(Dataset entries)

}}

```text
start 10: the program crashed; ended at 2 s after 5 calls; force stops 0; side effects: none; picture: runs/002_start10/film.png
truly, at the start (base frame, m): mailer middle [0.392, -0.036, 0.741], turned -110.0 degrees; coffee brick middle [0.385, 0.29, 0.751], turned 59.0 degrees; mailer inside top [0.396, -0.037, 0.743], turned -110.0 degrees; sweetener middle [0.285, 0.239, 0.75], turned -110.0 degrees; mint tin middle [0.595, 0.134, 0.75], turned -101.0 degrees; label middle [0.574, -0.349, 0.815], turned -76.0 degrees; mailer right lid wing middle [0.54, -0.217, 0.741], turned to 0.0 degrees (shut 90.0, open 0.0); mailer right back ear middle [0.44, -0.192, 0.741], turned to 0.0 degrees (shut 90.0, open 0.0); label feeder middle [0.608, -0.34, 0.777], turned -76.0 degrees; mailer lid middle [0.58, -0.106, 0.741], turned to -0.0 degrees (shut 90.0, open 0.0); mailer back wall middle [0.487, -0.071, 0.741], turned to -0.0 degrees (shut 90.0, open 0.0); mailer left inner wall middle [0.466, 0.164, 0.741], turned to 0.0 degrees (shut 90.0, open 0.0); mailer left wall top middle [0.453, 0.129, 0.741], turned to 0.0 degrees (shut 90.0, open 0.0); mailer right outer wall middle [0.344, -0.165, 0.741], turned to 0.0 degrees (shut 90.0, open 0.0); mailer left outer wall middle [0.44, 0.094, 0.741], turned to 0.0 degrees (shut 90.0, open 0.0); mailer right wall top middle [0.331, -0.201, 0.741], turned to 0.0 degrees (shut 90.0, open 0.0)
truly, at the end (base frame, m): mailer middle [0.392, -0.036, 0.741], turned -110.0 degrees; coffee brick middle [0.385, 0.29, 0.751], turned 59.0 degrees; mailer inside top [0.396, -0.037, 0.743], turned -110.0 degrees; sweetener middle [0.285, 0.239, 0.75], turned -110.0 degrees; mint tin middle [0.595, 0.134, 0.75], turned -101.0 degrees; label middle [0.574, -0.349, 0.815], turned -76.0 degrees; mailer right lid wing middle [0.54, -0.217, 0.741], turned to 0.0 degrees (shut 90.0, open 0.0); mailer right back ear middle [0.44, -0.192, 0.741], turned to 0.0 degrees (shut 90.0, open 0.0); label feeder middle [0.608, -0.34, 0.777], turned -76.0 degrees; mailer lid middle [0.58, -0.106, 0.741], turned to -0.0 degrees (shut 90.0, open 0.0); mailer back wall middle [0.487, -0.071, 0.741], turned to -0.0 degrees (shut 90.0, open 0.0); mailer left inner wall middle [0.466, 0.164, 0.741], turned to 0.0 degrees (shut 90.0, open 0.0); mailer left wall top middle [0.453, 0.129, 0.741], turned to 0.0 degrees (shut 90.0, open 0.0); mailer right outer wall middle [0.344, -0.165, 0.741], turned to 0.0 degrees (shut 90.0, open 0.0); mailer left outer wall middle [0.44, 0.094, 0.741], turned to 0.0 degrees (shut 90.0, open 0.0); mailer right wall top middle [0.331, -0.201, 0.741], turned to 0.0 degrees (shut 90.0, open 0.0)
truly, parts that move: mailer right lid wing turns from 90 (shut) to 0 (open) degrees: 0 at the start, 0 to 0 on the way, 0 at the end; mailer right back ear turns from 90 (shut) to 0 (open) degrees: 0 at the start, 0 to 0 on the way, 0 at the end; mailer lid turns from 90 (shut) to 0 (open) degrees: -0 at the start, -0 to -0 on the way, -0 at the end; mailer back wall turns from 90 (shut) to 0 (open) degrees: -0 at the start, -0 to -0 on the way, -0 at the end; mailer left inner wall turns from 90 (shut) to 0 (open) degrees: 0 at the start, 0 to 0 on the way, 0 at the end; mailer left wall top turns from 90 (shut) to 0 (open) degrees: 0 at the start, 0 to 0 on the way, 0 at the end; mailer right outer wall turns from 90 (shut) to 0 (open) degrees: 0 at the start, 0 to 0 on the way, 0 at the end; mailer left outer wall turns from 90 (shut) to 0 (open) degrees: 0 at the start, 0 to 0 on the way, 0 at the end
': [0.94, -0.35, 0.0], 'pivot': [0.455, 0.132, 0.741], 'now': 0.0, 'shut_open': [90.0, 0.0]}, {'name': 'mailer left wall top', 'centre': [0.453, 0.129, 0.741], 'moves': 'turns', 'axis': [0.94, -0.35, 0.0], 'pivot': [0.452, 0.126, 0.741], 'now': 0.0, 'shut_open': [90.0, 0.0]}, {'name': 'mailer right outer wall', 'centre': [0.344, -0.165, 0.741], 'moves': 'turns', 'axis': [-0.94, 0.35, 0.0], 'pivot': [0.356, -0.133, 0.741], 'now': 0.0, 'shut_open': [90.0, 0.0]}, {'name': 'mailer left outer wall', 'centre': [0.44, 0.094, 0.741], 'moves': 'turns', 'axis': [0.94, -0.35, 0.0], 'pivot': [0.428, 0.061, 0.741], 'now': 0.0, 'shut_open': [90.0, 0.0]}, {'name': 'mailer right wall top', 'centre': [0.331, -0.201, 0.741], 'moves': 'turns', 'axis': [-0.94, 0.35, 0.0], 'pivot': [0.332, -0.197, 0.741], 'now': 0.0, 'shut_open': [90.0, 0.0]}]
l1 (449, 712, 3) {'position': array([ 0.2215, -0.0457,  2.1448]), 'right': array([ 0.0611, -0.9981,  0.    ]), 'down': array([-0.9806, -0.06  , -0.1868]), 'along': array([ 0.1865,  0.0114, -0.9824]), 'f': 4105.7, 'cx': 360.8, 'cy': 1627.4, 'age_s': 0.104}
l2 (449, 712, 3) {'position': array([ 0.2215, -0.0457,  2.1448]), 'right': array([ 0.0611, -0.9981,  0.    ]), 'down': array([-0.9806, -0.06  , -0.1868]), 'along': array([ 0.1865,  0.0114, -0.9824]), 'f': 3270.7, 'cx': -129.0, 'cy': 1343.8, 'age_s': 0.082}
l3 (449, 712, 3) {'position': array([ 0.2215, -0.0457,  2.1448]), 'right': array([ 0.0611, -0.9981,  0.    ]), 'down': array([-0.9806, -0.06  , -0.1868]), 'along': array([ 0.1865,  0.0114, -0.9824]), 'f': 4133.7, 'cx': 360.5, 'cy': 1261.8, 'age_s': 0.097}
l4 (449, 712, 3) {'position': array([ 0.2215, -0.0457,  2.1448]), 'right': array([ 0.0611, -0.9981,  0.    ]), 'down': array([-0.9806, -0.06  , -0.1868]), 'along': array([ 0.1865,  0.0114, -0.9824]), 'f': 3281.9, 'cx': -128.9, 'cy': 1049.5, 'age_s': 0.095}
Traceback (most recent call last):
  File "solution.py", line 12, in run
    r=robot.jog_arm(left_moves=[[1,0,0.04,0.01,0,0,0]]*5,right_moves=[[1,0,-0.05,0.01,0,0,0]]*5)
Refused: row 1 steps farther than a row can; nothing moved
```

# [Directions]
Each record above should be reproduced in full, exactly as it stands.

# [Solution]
}}

```text
start 10: the program crashed; ended at 2 s after 5 calls; force stops 0; side effects: none; picture: runs/002_start10/film.png
truly, at the start (base frame, m): mailer middle [0.392, -0.036, 0.741], turned -110.0 degrees; coffee brick middle [0.385, 0.29, 0.751], turned 59.0 degrees; mailer inside top [0.396, -0.037, 0.743], turned -110.0 degrees; sweetener middle [0.285, 0.239, 0.75], turned -110.0 degrees; mint tin middle [0.595, 0.134, 0.75], turned -101.0 degrees; label middle [0.574, -0.349, 0.815], turned -76.0 degrees; mailer right lid wing middle [0.54, -0.217, 0.741], turned to 0.0 degrees (shut 90.0, open 0.0); mailer right back ear middle [0.44, -0.192, 0.741], turned to 0.0 degrees (shut 90.0, open 0.0); label feeder middle [0.608, -0.34, 0.777], turned -76.0 degrees; mailer lid middle [0.58, -0.106, 0.741], turned to -0.0 degrees (shut 90.0, open 0.0); mailer back wall middle [0.487, -0.071, 0.741], turned to -0.0 degrees (shut 90.0, open 0.0); mailer left inner wall middle [0.466, 0.164, 0.741], turned to 0.0 degrees (shut 90.0, open 0.0); mailer left wall top middle [0.453, 0.129, 0.741], turned to 0.0 degrees (shut 90.0, open 0.0); mailer right outer wall middle [0.344, -0.165, 0.741], turned to 0.0 degrees (shut 90.0, open 0.0); mailer left outer wall middle [0.44, 0.094, 0.741], turned to 0.0 degrees (shut 90.0, open 0.0); mailer right wall top middle [0.331, -0.201, 0.741], turned to 0.0 degrees (shut 90.0, open 0.0)
truly, at the end (base frame, m): mailer middle [0.392, -0.036, 0.741], turned -110.0 degrees; coffee brick middle [0.385, 0.29, 0.751], turned 59.0 degrees; mailer inside top [0.396, -0.037, 0.743], turned -110.0 degrees; sweetener middle [0.285, 0.239, 0.75], turned -110.0 degrees; mint tin middle [0.595, 0.134, 0.75], turned -101.0 degrees; label middle [0.574, -0.349, 0.815], turned -76.0 degrees; mailer right lid wing middle [0.54, -0.217, 0.741], turned to 0.0 degrees (shut 90.0, open 0.0); mailer right back ear middle [0.44, -0.192, 0.741], turned to 0.0 degrees (shut 90.0, open 0.0); label feeder middle [0.608, -0.34, 0.777], turned -76.0 degrees; mailer lid middle [0.58, -0.106, 0.741], turned to -0.0 degrees (shut 90.0, open 0.0); mailer back wall middle [0.487, -0.071, 0.741], turned to -0.0 degrees (shut 90.0, open 0.0); mailer left inner wall middle [0.466, 0.164, 0.741], turned to 0.0 degrees (shut 90.0, open 0.0); mailer left wall top middle [0.453, 0.129, 0.741], turned to 0.0 degrees (shut 90.0, open 0.0); mailer right outer wall middle [0.344, -0.165, 0.741], turned to 0.0 degrees (shut 90.0, open 0.0); mailer left outer wall middle [0.44, 0.094, 0.741], turned to 0.0 degrees (shut 90.0, open 0.0); mailer right wall top middle [0.331, -0.201, 0.741], turned to 0.0 degrees (shut 90.0, open 0.0)
truly, parts that move: mailer right lid wing turns from 90 (shut) to 0 (open) degrees: 0 at the start, 0 to 0 on the way, 0 at the end; mailer right back ear turns from 90 (shut) to 0 (open) degrees: 0 at the start, 0 to 0 on the way, 0 at the end; mailer lid turns from 90 (shut) to 0 (open) degrees: -0 at the start, -0 to -0 on the way, -0 at the end; mailer back wall turns from 90 (shut) to 0 (open) degrees: -0 at the start, -0 to -0 on the way, -0 at the end; mailer left inner wall turns from 90 (shut) to 0 (open) degrees: 0 at the start, 0 to 0 on the way, 0 at the end; mailer left wall top turns from 90 (shut) to 0 (open) degrees: 0 at the start, 0 to 0 on the way, 0 at the end; mailer right outer wall turns from 90 (shut) to 0 (open) degrees: 0 at the start, 0 to 0 on the way, 0 at the end; mailer left outer wall turns from 90 (shut) to 0 (open) degrees: 0 at the start, 0 to 0 on the way, 0 at the end
': [0.94, -0.35, 0.0], 'pivot': [0.455, 0.132, 0.741], 'now': 0.0, 'shut_open': [90.0, 0.0]}, {'name': 'mailer left wall top', 'centre': [0.453, 0.129, 0.741], 'moves': 'turns', 'axis': [0.94, -0.35, 0.0], 'pivot': [0.452, 0.126, 0.741], 'now': 0.0, 'shut_open': [90.0, 0.0]}, {'name': 'mailer right outer wall', 'centre': [0.344, -0.165, 0.741], 'moves': 'turns', 'axis': [-0.94, 0.35, 0.0], 'pivot': [0.356, -0.133, 0.741], 'now': 0.0, 'shut_open': [90.0, 0.0]}, {'name': 'mailer left outer wall', 'centre': [0.44, 0.094, 0.741], 'moves': 'turns', 'axis': [0.94, -0.35, 0.0], 'pivot': [0.428, 0.061, 0.741], 'now': 0.0, 'shut_open': [90.0, 0.0]}, {'name': 'mailer right wall top', 'centre': [0.331, -0.201, 0.741], 'moves': 'turns', 'axis': [-0.94, 0.35, 0.0], 'pivot': [0.332, -0.197, 0.741], 'now': 0.0, 'shut_open': [90.0, 0.0]}]
l1 (449, 712, 3) {'position': array([ 0.2215, -0.0457,  2.1448]), 'right': array([ 0.0611, -0.9981,  0.    ]), 'down': array([-0.9806, -0.06  , -0.1868]), 'along': array([ 0.1865,  0.0114, -0.9824]), 'f': 4105.7, 'cx': 360.8, 'cy': 1627.4, 'age_s': 0.104}
l2 (449, 712, 3) {'position': array([ 0.2215, -0.0457,  2.1448]), 'right': array([ 0.0611, -0.9981,  0.    ]), 'down': array([-0.9806, -0.06  , -0.1868]), 'along': array([ 0.1865,  0.0114, -0.9824]), 'f': 3270.7, 'cx': -129.0, 'cy': 1343.8, 'age_s': 0.082}
l3 (449, 712, 3) {'position': array([ 0.2215, -0.0457,  2.1448]), 'right': array([ 0.0611, -0.9981,  0.    ]), 'down': array([-0.9806, -0.06  , -0.1868]), 'along': array([ 0.1865,  0.0114, -0.9824]), 'f': 4133.7, 'cx': 360.5, 'cy': 1261.8, 'age_s': 0.097}
l4 (449, 712, 3) {'position': array([ 0.2215, -0.0457,  2.1448]), 'right': array([ 0.0611, -0.9981,  0.    ]), 'down': array([-0.9806, -0.06  , -0.1868]), 'along': array([ 0.1865,  0.0114, -0.9824]), 'f': 3281.9, 'cx': -128.9, 'cy': 1049.5, 'age_s': 0.095}
Traceback (most recent call last):
  File "solution.py", line 12, in run
    r=robot.jog_arm(left_moves=[[1,0,0.04,0.01,0,0,0]]*5,right_moves=[[1,0,-0.05,0.01,0,0,0]]*5)
Refused: row 1 steps farther than a row can; nothing moved
```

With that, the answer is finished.